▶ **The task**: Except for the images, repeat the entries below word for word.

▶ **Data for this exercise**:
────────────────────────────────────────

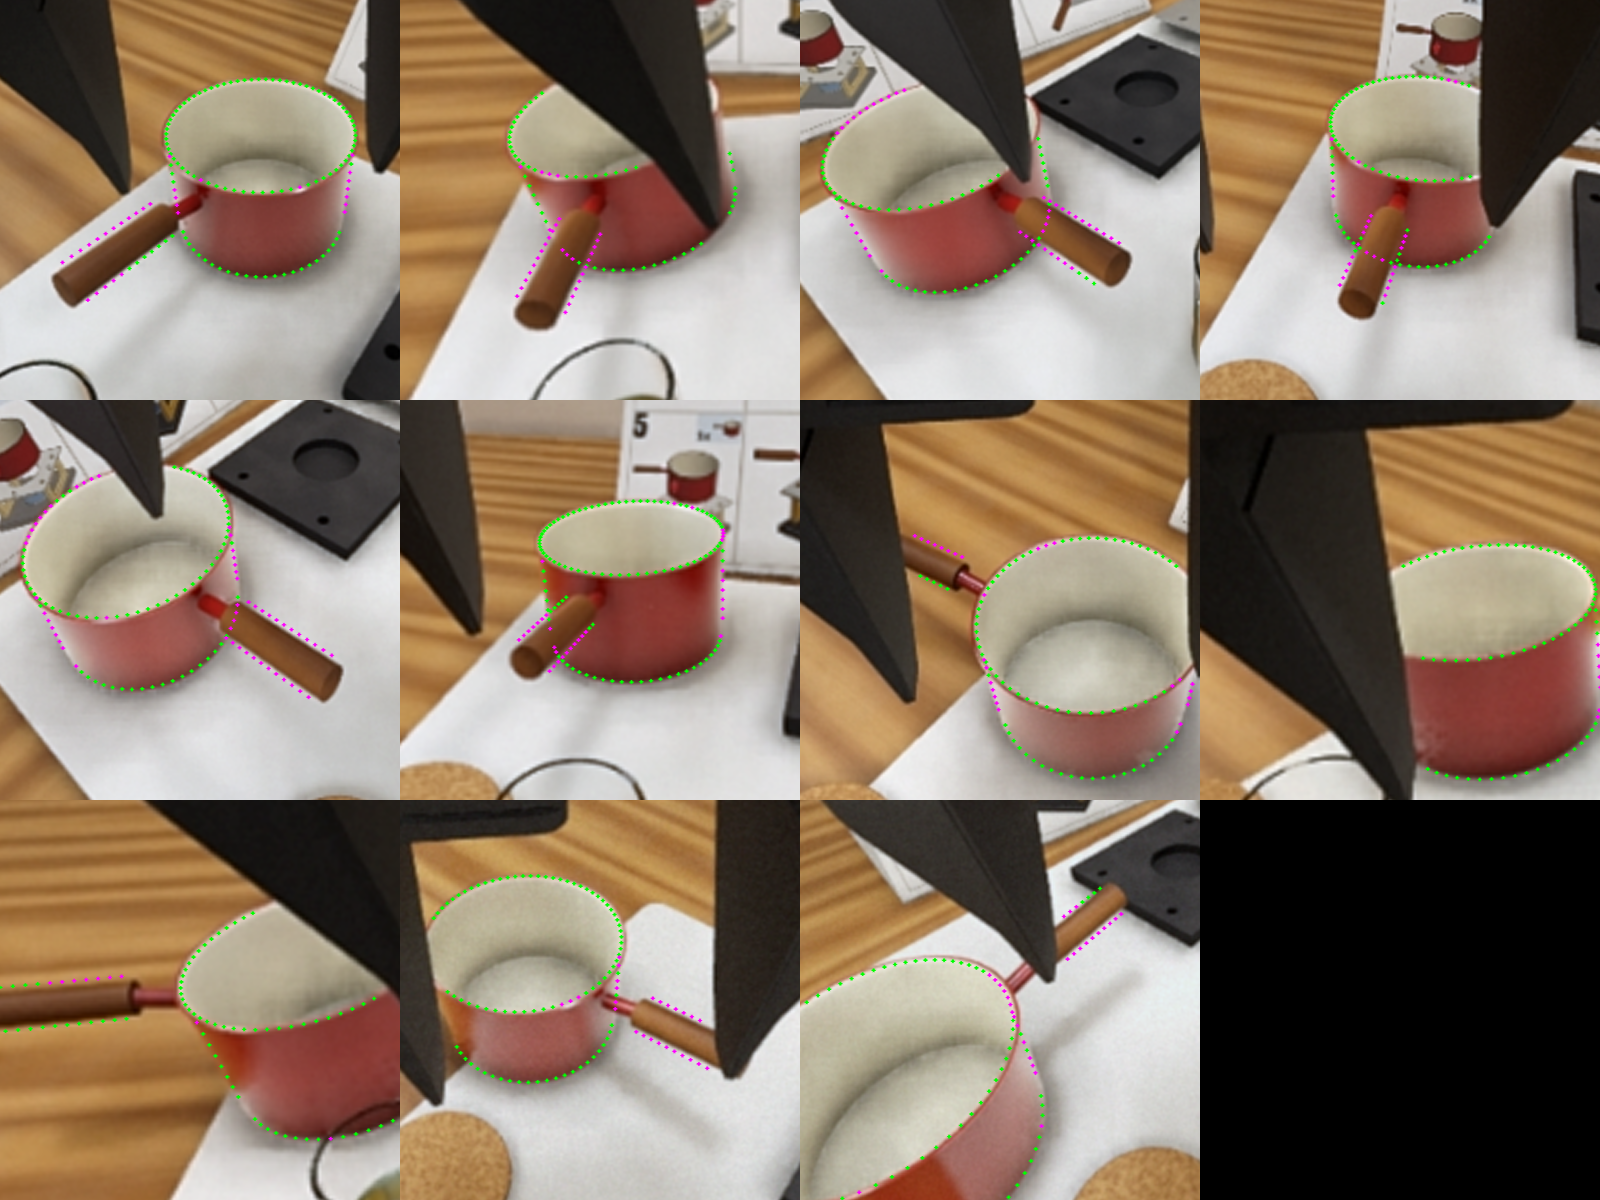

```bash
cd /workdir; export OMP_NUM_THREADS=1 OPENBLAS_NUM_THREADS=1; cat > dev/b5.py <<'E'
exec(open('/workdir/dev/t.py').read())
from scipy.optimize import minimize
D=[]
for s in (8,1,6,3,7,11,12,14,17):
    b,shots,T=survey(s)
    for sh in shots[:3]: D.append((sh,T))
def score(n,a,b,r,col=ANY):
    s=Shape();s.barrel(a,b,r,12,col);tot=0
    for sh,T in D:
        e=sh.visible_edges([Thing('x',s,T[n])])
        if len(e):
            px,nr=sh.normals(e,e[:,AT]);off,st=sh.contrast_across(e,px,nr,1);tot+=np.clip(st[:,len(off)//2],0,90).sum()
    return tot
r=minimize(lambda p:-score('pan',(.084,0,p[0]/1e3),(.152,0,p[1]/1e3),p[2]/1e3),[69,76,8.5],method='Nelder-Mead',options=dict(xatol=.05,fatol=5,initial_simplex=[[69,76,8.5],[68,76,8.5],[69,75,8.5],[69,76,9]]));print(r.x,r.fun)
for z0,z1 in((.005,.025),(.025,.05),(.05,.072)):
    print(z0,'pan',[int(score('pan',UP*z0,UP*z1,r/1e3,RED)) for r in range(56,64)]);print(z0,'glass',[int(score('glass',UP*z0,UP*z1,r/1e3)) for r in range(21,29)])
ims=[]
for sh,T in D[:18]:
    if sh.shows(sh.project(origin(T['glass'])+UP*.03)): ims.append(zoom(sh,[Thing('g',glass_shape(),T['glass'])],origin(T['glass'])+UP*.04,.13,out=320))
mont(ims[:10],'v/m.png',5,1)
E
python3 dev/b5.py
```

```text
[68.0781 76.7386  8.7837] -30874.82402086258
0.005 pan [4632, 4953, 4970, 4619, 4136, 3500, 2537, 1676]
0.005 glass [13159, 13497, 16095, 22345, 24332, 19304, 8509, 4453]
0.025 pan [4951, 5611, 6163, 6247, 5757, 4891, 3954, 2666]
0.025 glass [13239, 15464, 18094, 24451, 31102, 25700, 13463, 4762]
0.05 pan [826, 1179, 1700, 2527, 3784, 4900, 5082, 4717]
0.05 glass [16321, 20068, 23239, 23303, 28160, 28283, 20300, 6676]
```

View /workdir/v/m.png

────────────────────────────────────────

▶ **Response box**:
```bash
cd /workdir; export OMP_NUM_THREADS=1 OPENBLAS_NUM_THREADS=1; cat > dev/b5.py <<'E'
exec(open('/workdir/dev/t.py').read())
from scipy.optimize import minimize
D=[]
for s in (8,1,6,3,7,11,12,14,17):
    b,shots,T=survey(s)
    for sh in shots[:3]: D.append((sh,T))
def score(n,a,b,r,col=ANY):
    s=Shape();s.barrel(a,b,r,12,col);tot=0
    for sh,T in D:
        e=sh.visible_edges([Thing('x',s,T[n])])
        if len(e):
            px,nr=sh.normals(e,e[:,AT]);off,st=sh.contrast_across(e,px,nr,1);tot+=np.clip(st[:,len(off)//2],0,90).sum()
    return tot
r=minimize(lambda p:-score('pan',(.084,0,p[0]/1e3),(.152,0,p[1]/1e3),p[2]/1e3),[69,76,8.5],method='Nelder-Mead',options=dict(xatol=.05,fatol=5,initial_simplex=[[69,76,8.5],[68,76,8.5],[69,75,8.5],[69,76,9]]));print(r.x,r.fun)
for z0,z1 in((.005,.025),(.025,.05),(.05,.072)):
    print(z0,'pan',[int(score('pan',UP*z0,UP*z1,r/1e3,RED)) for r in range(56,64)]);print(z0,'glass',[int(score('glass',UP*z0,UP*z1,r/1e3)) for r in range(21,29)])
ims=[]
for sh,T in D[:18]:
    if sh.shows(sh.project(origin(T['glass'])+UP*.03)): ims.append(zoom(sh,[Thing('g',glass_shape(),T['glass'])],origin(T['glass'])+UP*.04,.13,out=320))
mont(ims[:10],'v/m.png',5,1)
E
python3 dev/b5.py
```

```text
[68.0781 76.7386  8.7837] -30874.82402086258
0.005 pan [4632, 4953, 4970, 4619, 4136, 3500, 2537, 1676]
0.005 glass [13159, 13497, 16095, 22345, 24332, 19304, 8509, 4453]
0.025 pan [4951, 5611, 6163, 6247, 5757, 4891, 3954, 2666]
0.025 glass [13239, 15464, 18094, 24451, 31102, 25700, 13463, 4762]
0.05 pan [826, 1179, 1700, 2527, 3784, 4900, 5082, 4717]
0.05 glass [16321, 20068, 23239, 23303, 28160, 28283, 20300, 6676]
```

View /workdir/v/m.png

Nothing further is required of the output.